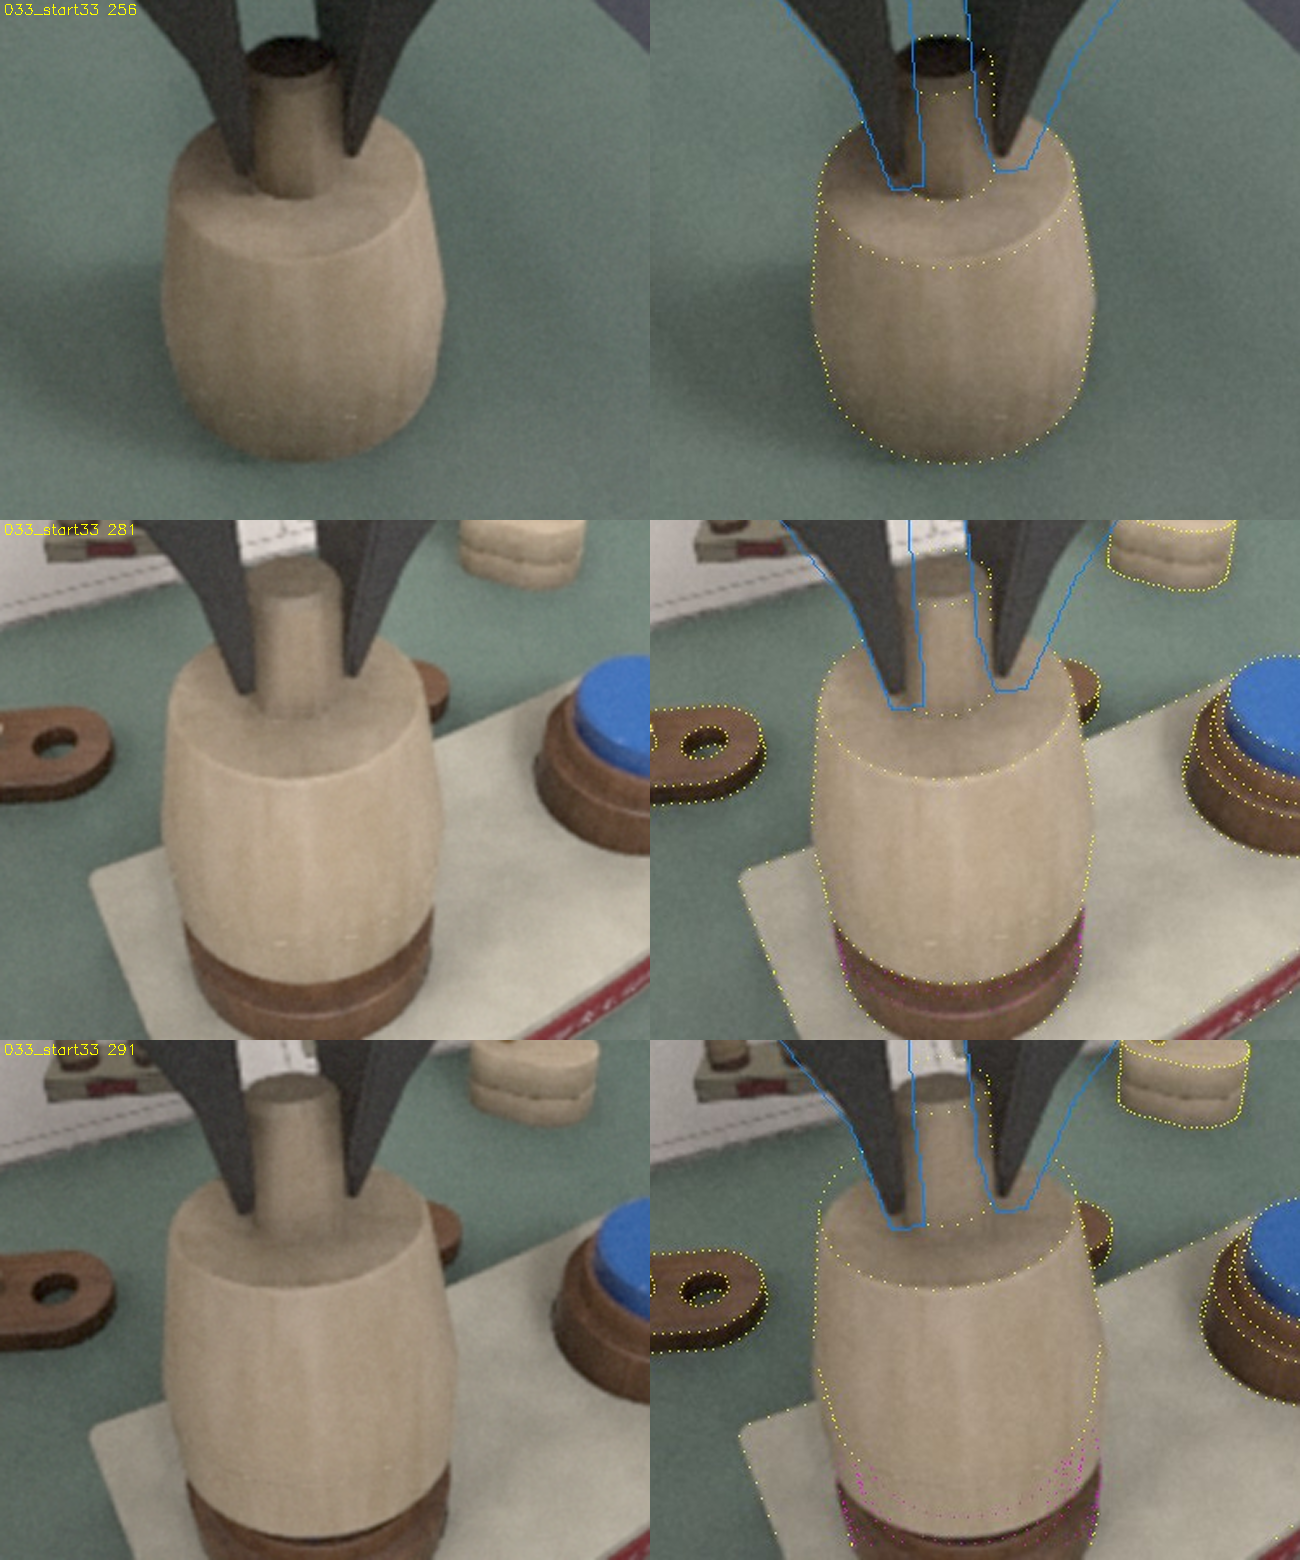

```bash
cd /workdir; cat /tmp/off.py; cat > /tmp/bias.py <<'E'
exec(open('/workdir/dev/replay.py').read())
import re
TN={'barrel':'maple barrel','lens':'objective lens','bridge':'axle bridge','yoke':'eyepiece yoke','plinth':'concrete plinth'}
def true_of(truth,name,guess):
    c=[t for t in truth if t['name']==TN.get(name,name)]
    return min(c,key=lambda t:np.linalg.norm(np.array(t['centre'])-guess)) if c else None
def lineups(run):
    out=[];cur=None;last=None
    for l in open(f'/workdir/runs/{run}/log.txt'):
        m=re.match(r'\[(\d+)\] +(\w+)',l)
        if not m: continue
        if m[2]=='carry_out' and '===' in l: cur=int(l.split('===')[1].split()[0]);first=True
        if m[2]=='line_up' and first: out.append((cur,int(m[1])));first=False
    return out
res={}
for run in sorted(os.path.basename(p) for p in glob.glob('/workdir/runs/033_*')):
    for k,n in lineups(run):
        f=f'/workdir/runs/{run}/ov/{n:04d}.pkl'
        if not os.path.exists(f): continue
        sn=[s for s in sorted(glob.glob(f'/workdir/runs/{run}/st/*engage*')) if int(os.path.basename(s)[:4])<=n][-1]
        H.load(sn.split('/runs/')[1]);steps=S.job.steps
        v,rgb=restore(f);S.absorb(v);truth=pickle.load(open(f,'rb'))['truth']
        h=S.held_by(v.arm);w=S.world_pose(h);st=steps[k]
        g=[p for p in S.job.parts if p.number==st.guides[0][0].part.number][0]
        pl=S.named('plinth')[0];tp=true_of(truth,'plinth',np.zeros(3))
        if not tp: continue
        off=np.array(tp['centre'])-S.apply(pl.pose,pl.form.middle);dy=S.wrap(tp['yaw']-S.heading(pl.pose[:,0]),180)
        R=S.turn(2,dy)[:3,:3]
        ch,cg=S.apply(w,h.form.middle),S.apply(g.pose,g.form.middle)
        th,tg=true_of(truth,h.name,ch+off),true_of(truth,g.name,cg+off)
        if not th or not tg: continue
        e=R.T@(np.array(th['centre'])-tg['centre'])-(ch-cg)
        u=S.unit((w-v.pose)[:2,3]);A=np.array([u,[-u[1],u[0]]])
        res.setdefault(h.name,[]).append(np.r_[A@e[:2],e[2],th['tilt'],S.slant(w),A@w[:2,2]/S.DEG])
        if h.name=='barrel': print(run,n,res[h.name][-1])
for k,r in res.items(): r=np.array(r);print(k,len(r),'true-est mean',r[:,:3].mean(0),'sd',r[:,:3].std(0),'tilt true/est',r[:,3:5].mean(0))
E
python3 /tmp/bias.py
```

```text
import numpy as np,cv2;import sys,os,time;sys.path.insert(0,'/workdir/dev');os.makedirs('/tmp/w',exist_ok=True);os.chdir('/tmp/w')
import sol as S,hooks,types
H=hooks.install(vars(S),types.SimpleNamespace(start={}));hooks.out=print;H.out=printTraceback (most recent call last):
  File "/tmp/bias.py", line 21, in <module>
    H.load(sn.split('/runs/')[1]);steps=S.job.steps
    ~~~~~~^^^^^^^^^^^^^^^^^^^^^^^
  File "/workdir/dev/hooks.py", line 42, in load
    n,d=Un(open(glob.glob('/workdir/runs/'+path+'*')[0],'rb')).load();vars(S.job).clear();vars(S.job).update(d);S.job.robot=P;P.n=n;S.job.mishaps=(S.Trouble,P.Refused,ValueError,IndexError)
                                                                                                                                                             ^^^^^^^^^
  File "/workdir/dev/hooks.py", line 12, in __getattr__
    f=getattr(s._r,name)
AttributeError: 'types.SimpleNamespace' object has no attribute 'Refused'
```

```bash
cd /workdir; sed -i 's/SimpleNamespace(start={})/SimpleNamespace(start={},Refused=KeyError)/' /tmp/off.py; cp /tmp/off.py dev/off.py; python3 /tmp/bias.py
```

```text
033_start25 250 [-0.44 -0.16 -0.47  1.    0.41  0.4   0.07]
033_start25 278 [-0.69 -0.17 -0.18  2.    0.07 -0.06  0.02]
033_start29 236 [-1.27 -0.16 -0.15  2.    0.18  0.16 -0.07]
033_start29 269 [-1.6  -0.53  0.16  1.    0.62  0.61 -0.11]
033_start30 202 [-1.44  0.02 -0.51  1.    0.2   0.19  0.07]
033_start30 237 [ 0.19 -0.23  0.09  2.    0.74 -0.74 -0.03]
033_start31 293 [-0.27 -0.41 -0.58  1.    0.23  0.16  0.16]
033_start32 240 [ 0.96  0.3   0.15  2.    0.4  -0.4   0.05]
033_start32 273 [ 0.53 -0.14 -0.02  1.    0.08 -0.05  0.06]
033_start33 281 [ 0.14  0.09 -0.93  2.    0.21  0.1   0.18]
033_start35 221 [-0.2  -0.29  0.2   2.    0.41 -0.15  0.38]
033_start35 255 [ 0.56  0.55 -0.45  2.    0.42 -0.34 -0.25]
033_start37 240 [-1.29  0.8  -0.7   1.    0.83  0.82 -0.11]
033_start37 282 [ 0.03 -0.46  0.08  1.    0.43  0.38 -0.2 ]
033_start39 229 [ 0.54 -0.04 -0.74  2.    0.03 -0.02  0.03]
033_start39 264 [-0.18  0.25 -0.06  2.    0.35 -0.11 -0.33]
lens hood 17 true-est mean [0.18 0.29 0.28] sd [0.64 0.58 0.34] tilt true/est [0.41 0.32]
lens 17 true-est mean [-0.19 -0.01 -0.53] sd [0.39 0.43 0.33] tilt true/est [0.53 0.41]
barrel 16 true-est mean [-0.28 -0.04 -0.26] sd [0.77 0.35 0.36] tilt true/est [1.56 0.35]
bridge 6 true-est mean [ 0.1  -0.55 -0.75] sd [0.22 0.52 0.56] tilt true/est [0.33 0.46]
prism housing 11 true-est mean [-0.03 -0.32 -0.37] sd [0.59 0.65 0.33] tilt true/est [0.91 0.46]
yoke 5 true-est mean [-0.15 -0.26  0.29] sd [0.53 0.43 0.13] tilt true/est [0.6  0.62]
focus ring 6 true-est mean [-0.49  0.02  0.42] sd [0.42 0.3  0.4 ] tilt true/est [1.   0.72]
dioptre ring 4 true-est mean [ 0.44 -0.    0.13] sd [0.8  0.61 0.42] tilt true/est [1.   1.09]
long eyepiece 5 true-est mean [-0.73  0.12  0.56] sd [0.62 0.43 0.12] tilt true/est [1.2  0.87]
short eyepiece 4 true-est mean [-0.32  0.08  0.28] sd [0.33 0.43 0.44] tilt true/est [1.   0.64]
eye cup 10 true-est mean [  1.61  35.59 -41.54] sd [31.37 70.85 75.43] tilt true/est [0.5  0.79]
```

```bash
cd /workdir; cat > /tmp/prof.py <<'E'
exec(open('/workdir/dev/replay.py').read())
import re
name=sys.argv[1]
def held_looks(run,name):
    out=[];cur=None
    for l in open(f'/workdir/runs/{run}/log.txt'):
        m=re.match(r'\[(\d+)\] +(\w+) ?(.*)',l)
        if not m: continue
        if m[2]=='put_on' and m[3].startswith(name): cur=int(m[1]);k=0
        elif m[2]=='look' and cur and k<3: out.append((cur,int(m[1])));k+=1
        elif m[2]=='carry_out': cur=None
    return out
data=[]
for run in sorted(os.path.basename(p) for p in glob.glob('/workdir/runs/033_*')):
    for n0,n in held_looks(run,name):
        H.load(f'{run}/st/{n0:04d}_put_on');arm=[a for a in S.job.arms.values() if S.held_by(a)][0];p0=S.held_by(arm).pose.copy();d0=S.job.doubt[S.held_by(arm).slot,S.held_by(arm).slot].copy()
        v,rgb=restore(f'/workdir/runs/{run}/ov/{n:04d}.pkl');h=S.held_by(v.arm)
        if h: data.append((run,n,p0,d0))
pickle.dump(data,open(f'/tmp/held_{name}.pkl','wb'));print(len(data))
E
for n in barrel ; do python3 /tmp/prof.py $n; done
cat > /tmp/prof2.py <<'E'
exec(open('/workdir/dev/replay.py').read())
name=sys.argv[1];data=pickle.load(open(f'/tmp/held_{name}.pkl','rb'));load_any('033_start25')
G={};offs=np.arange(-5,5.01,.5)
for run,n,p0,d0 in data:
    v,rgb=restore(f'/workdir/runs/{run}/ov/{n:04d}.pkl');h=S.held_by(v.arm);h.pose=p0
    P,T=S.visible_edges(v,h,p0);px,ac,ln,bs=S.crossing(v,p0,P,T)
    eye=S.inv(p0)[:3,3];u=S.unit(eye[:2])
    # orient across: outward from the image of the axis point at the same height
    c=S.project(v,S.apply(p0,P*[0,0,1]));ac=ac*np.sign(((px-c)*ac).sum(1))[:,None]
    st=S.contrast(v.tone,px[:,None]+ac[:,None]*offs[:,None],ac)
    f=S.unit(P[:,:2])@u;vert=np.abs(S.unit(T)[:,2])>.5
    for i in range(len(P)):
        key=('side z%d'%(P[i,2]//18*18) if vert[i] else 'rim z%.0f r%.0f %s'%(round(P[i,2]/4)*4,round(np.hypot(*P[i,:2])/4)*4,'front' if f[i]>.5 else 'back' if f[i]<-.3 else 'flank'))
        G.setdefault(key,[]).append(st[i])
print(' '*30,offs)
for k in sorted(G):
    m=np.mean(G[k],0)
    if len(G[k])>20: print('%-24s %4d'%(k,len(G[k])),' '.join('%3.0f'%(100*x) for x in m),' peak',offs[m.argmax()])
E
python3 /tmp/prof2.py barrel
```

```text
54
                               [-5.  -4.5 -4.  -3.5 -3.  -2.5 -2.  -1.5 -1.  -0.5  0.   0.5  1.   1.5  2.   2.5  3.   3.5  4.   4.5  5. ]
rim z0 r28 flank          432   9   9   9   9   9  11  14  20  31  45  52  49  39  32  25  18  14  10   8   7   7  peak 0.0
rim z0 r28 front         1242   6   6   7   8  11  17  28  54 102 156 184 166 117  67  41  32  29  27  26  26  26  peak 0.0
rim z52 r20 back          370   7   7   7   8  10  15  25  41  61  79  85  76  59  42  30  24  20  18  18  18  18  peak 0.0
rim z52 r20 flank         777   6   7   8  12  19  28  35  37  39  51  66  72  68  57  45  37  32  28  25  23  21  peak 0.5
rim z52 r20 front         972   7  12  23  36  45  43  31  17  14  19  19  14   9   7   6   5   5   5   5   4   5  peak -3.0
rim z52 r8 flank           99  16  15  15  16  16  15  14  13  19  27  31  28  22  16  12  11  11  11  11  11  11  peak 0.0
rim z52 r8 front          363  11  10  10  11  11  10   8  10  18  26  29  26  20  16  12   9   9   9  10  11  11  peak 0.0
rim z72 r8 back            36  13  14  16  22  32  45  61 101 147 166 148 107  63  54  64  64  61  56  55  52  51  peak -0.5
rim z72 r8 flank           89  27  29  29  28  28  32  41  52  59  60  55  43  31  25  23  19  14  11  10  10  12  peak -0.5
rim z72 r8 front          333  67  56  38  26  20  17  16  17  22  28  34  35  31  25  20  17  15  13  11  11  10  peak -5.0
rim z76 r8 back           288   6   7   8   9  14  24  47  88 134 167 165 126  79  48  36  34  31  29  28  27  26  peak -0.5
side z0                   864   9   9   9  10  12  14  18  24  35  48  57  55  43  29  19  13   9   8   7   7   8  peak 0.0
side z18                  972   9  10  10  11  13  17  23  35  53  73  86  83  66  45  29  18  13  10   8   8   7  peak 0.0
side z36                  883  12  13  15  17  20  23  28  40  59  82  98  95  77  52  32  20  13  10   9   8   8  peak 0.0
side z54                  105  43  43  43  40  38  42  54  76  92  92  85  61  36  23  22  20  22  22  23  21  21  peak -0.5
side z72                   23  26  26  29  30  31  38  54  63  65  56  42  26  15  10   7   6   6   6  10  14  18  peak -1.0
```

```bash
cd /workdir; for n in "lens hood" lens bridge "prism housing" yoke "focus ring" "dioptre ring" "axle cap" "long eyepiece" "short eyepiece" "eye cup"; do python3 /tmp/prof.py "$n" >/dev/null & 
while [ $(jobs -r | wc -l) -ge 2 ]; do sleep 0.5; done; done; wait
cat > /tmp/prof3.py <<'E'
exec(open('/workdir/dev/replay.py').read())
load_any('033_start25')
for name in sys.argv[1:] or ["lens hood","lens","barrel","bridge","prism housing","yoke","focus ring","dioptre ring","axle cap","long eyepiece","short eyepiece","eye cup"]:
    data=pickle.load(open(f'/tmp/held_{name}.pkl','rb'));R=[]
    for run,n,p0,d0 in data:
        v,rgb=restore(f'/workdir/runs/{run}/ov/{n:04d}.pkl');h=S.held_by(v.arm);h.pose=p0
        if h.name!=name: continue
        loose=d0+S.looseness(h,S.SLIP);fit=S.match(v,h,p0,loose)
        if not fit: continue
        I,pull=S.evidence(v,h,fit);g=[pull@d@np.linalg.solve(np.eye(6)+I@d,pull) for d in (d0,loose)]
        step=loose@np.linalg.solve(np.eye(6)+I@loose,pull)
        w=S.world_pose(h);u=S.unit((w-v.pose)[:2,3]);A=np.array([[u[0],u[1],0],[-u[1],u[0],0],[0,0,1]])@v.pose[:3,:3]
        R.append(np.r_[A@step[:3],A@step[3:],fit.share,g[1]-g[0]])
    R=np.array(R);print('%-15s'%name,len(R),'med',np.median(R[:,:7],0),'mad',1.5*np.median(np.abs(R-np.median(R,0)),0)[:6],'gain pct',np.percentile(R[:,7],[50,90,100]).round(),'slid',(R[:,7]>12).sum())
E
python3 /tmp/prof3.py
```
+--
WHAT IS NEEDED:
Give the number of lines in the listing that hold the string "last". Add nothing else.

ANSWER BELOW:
2